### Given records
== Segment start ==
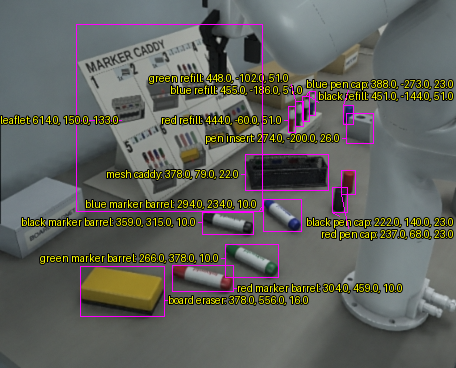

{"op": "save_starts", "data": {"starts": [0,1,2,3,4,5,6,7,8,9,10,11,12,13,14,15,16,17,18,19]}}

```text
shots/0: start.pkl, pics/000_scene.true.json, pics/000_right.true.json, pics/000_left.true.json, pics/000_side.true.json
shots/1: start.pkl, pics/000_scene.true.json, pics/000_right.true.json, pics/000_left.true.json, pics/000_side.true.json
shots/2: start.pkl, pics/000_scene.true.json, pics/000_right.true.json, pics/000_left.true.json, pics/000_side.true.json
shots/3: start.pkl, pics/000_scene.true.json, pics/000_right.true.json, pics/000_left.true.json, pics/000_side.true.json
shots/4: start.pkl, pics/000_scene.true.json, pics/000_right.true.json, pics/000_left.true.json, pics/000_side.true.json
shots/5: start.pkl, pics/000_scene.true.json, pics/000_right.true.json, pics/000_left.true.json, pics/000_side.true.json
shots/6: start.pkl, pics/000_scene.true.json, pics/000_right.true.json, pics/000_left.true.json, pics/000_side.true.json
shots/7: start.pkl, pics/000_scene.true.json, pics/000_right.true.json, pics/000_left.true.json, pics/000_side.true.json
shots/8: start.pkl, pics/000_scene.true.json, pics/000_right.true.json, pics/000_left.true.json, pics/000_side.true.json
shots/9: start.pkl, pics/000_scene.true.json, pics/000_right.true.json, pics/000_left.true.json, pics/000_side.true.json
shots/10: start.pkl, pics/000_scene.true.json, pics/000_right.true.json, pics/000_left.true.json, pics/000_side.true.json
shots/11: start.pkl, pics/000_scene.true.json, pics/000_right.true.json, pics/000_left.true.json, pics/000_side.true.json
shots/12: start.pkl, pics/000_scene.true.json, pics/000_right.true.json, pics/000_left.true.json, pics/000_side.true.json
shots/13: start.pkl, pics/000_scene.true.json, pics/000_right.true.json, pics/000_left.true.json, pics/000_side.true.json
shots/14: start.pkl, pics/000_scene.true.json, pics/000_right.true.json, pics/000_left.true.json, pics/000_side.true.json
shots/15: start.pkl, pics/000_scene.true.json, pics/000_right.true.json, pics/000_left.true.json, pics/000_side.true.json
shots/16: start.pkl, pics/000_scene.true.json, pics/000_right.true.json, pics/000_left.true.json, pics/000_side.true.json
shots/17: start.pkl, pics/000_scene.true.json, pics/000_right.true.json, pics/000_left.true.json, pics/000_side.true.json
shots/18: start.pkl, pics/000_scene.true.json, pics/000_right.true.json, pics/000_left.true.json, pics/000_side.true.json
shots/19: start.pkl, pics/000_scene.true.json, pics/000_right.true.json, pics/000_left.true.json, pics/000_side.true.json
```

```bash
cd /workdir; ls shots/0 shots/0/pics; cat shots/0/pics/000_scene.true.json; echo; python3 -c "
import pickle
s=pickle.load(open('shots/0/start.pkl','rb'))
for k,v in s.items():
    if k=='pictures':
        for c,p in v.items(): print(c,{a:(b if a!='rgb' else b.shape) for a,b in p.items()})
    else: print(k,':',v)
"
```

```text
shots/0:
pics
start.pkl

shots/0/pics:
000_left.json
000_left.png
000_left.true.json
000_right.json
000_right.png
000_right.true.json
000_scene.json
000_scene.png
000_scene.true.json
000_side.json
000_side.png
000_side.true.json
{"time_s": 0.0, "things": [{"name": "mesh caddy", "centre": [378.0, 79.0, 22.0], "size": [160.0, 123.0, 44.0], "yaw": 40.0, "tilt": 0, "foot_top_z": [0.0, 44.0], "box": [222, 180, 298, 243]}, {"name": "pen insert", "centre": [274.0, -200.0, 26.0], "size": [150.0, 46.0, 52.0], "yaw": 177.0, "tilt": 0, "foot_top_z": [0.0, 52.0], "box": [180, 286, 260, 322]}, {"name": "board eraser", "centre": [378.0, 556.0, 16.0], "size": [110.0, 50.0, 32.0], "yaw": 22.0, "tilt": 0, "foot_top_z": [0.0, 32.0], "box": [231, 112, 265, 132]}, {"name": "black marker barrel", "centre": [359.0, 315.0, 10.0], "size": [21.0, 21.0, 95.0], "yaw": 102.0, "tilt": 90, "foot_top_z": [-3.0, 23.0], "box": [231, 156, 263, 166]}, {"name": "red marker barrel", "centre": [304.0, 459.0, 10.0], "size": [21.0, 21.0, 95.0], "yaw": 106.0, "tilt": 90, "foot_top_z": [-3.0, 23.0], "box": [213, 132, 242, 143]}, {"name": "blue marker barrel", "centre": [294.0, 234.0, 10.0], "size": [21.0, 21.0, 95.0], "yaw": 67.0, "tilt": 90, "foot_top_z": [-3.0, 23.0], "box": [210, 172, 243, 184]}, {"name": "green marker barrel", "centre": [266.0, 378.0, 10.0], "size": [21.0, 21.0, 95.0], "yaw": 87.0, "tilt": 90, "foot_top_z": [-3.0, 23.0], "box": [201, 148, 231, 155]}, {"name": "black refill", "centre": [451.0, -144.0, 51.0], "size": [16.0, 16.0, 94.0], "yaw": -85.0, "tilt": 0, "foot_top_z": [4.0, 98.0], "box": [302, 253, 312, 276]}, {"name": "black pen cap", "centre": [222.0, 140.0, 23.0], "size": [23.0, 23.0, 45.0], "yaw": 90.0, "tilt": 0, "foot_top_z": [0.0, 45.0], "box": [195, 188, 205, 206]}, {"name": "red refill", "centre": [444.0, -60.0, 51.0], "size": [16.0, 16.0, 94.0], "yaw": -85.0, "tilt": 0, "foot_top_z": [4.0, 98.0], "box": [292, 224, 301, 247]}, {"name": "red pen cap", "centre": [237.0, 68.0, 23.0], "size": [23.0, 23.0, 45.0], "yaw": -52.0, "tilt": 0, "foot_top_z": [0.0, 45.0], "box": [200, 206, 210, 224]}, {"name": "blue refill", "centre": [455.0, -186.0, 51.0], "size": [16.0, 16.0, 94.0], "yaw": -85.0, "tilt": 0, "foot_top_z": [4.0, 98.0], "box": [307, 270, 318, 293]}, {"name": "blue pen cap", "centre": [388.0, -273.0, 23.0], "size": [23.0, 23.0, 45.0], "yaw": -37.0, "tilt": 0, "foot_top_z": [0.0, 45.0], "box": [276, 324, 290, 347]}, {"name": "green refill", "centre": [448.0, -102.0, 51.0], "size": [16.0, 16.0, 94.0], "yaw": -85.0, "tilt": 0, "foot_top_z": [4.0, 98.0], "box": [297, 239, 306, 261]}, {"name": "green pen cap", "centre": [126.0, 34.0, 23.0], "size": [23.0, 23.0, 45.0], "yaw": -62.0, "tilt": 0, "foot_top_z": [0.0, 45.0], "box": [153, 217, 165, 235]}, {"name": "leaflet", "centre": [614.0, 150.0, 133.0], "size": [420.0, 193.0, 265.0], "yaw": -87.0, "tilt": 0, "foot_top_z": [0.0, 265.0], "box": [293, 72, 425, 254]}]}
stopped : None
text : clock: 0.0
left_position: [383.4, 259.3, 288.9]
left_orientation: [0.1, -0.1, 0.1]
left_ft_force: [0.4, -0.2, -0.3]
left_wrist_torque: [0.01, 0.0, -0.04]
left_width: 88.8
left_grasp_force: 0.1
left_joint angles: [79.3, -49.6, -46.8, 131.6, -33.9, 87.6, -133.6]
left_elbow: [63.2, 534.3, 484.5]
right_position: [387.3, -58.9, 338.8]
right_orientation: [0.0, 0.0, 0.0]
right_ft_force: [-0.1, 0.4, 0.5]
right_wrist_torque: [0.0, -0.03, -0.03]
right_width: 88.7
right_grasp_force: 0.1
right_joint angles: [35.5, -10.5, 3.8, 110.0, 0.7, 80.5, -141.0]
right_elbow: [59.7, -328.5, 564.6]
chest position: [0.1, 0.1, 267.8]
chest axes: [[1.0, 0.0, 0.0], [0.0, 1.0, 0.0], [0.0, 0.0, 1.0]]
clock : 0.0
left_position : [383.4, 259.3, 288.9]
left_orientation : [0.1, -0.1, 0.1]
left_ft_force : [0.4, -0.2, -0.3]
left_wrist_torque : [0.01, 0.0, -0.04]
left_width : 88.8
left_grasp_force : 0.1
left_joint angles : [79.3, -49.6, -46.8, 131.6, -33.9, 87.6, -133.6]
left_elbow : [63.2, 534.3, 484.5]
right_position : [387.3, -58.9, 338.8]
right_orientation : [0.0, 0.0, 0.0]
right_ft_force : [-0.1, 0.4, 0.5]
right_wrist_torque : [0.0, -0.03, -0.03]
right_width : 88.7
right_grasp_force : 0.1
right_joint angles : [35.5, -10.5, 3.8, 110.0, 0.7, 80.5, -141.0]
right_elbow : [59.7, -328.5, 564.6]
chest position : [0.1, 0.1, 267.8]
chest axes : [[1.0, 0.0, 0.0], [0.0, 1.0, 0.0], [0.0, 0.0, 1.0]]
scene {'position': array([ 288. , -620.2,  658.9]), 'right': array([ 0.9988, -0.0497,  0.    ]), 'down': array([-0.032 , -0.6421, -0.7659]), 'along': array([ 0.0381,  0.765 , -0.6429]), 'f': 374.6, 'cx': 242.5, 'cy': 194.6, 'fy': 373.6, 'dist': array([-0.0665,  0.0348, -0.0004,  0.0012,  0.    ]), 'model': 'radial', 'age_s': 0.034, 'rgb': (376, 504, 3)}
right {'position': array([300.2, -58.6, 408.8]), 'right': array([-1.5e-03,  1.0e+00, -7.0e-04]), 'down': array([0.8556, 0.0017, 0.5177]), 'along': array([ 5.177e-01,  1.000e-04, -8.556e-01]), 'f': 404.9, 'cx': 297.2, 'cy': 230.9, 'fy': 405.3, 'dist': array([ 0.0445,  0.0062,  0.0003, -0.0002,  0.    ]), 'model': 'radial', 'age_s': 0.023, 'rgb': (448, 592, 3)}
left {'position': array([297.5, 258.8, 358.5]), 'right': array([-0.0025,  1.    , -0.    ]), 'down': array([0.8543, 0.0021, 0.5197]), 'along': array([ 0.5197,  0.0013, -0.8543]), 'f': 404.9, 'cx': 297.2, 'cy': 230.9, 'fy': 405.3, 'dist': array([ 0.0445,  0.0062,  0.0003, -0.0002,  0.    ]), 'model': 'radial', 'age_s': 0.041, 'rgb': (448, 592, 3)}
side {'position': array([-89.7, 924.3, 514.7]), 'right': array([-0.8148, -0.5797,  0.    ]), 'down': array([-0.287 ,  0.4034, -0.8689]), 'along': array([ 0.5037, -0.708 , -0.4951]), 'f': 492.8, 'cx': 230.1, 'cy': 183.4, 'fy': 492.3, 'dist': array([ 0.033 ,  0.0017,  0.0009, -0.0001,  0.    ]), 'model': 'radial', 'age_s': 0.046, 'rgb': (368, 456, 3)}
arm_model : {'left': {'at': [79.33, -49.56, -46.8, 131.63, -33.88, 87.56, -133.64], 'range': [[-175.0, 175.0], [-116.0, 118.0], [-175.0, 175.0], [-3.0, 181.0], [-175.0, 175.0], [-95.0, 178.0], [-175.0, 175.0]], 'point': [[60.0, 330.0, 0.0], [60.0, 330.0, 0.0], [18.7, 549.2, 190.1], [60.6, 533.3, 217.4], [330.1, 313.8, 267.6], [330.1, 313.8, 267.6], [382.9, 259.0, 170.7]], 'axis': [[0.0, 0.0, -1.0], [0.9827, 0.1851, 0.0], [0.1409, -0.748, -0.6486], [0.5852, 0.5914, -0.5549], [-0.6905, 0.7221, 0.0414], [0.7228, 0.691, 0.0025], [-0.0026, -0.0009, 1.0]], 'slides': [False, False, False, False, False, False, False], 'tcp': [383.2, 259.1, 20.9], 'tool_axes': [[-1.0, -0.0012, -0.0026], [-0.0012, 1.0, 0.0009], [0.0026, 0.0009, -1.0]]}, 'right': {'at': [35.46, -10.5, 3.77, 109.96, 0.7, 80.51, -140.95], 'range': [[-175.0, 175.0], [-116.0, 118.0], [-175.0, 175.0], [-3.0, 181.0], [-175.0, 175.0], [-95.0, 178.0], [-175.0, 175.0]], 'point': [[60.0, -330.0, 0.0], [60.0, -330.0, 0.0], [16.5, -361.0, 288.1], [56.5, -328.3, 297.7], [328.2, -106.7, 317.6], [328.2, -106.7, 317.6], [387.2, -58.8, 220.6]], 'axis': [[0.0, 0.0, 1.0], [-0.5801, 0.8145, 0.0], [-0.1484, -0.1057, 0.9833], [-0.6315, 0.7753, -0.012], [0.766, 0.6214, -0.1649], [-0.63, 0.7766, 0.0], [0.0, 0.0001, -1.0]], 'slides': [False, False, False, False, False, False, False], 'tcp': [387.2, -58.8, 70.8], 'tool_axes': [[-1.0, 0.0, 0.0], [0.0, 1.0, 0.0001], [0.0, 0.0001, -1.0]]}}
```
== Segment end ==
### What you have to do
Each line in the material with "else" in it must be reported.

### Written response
        for c,p in v.items(): print(c,{a:(b if a!='rgb' else b.shape) for a,b in p.items()})
    else: print(k,':',v)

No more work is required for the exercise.